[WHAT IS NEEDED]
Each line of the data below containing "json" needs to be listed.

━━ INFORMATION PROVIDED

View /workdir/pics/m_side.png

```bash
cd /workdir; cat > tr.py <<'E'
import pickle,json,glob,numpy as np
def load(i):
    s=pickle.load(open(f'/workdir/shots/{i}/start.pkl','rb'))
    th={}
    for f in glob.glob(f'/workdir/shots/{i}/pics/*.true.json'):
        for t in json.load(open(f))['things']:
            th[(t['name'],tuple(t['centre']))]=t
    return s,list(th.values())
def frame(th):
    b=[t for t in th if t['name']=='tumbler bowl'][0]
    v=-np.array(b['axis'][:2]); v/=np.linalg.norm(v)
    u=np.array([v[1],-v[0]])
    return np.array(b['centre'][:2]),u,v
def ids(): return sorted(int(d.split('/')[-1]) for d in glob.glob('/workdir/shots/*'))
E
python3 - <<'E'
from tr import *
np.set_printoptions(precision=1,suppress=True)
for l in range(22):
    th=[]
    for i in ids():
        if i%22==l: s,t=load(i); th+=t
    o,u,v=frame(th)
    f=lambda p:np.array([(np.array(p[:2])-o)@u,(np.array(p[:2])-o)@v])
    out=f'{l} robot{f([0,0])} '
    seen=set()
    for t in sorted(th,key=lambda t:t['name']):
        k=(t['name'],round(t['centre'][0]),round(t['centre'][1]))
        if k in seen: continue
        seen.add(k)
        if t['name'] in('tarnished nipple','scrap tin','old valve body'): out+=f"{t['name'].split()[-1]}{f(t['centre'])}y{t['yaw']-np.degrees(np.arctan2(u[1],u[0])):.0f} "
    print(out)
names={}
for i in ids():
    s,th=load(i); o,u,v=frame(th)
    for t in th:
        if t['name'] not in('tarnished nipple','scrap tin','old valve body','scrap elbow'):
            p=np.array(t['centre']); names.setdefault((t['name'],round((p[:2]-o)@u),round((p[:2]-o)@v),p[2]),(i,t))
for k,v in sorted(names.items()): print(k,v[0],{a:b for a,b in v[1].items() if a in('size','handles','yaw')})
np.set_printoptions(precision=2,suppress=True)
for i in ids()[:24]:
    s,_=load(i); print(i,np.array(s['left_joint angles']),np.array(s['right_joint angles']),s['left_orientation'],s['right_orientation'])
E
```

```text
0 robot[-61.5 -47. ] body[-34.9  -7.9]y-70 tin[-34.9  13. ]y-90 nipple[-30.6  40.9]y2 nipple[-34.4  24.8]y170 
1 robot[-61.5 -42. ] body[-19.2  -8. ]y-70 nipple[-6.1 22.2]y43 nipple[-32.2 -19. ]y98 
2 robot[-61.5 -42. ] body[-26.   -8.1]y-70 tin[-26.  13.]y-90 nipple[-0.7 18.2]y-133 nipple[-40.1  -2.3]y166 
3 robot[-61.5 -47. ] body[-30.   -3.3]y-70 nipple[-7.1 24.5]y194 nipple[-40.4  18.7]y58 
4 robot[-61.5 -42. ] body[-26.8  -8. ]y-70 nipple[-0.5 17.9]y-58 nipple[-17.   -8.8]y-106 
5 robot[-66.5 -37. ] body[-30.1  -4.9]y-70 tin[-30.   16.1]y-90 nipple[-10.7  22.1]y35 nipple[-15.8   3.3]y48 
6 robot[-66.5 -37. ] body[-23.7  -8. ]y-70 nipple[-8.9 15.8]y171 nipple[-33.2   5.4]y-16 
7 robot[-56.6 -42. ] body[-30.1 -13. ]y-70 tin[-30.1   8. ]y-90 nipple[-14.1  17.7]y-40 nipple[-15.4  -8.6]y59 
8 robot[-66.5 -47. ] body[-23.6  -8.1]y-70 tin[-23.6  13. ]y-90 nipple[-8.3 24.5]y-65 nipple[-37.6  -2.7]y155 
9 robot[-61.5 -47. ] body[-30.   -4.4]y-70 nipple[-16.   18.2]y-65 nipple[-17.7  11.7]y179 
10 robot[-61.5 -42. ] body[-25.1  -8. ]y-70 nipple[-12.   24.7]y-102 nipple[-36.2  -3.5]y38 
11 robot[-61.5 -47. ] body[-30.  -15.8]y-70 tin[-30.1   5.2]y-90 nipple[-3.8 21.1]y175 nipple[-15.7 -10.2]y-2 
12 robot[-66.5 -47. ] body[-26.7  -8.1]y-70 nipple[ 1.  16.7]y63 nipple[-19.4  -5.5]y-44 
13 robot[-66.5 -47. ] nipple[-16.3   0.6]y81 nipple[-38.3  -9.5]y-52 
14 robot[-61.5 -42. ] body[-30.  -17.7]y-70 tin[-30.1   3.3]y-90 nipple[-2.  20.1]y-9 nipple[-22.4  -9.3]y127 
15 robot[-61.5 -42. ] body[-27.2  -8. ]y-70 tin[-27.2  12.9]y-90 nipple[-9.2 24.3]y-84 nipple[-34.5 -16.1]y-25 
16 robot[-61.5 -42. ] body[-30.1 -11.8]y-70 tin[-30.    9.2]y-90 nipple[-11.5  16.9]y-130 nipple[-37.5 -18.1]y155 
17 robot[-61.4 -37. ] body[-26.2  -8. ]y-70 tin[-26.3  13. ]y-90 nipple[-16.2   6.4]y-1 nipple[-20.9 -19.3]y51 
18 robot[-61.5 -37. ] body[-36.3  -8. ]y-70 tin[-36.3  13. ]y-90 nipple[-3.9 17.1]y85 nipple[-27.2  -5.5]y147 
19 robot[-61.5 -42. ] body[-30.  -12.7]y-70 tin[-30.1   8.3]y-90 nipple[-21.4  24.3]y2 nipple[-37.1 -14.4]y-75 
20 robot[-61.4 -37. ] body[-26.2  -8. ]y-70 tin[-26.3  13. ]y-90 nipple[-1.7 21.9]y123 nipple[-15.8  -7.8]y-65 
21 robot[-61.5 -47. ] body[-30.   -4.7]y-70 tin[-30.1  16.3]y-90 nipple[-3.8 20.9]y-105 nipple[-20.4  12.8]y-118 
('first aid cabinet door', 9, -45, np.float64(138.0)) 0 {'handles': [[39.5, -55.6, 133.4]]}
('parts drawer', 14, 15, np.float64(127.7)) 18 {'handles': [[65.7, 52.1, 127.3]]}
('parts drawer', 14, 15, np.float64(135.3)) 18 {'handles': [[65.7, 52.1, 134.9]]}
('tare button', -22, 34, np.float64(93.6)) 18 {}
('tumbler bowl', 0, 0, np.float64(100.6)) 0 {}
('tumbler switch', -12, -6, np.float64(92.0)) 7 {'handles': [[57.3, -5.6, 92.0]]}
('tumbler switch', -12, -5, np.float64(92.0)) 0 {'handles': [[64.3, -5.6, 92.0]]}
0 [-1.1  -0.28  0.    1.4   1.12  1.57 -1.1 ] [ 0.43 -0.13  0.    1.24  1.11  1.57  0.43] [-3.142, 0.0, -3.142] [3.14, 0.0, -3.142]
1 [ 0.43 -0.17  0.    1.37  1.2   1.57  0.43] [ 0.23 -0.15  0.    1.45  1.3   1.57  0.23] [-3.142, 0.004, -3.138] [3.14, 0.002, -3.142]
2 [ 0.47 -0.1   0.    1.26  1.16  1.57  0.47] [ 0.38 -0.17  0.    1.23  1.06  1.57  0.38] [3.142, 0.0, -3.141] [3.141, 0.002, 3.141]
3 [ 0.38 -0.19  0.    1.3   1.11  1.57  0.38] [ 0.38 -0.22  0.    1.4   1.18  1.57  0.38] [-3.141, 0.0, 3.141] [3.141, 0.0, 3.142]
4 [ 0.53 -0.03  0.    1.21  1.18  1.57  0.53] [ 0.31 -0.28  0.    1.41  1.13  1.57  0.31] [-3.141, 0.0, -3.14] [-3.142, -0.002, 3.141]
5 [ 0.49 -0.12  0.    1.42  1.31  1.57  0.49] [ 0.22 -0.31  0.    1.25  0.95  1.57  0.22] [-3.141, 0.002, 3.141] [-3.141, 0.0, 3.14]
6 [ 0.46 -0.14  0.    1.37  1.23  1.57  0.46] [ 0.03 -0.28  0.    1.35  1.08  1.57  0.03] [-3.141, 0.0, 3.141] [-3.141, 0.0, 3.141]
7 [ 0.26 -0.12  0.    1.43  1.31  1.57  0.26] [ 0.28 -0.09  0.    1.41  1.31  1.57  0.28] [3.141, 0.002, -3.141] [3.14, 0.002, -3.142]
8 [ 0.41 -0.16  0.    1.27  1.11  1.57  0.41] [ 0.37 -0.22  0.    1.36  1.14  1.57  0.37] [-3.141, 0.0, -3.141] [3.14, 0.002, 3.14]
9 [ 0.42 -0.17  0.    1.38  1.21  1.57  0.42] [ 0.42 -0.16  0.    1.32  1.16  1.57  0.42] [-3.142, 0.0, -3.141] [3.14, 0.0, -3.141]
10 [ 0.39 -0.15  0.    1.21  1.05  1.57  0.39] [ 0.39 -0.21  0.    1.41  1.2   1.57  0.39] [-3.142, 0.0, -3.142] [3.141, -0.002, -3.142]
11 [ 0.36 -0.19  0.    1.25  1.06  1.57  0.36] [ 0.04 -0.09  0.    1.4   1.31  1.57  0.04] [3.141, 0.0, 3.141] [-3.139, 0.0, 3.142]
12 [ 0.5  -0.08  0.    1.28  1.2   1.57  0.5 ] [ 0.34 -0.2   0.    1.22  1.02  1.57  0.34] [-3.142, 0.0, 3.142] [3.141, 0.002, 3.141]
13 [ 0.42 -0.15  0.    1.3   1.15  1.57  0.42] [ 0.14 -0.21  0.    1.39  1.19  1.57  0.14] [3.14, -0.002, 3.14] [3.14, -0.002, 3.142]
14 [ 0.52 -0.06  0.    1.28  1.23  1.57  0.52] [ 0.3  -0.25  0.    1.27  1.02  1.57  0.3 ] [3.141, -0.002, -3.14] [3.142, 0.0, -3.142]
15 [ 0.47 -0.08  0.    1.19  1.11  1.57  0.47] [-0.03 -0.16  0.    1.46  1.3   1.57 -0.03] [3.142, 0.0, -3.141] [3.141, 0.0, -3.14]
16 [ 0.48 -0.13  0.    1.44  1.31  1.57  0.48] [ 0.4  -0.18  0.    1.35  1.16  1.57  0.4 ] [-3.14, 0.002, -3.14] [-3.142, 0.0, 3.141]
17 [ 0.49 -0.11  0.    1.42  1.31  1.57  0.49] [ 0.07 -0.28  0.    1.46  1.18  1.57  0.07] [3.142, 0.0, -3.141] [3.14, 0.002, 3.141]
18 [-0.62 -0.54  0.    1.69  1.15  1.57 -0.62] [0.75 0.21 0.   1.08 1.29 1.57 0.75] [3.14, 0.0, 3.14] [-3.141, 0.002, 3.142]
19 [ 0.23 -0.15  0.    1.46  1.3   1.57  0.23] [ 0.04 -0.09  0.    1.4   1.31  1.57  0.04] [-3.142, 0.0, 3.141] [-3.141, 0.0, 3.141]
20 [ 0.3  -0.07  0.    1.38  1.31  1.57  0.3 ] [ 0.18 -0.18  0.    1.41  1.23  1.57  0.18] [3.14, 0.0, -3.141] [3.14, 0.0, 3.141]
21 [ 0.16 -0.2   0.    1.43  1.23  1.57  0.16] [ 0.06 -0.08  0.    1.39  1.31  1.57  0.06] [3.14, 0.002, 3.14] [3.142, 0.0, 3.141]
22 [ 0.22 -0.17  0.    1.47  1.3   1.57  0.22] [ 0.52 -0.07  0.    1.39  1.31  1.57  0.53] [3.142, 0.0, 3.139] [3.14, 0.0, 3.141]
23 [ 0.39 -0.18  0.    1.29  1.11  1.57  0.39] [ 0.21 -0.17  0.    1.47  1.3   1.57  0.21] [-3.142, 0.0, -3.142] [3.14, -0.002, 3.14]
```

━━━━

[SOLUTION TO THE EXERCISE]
import pickle,json,glob,numpy as np
    for f in glob.glob(f'/workdir/shots/{i}/pics/*.true.json'):
        for t in json.load(open(f))['things']:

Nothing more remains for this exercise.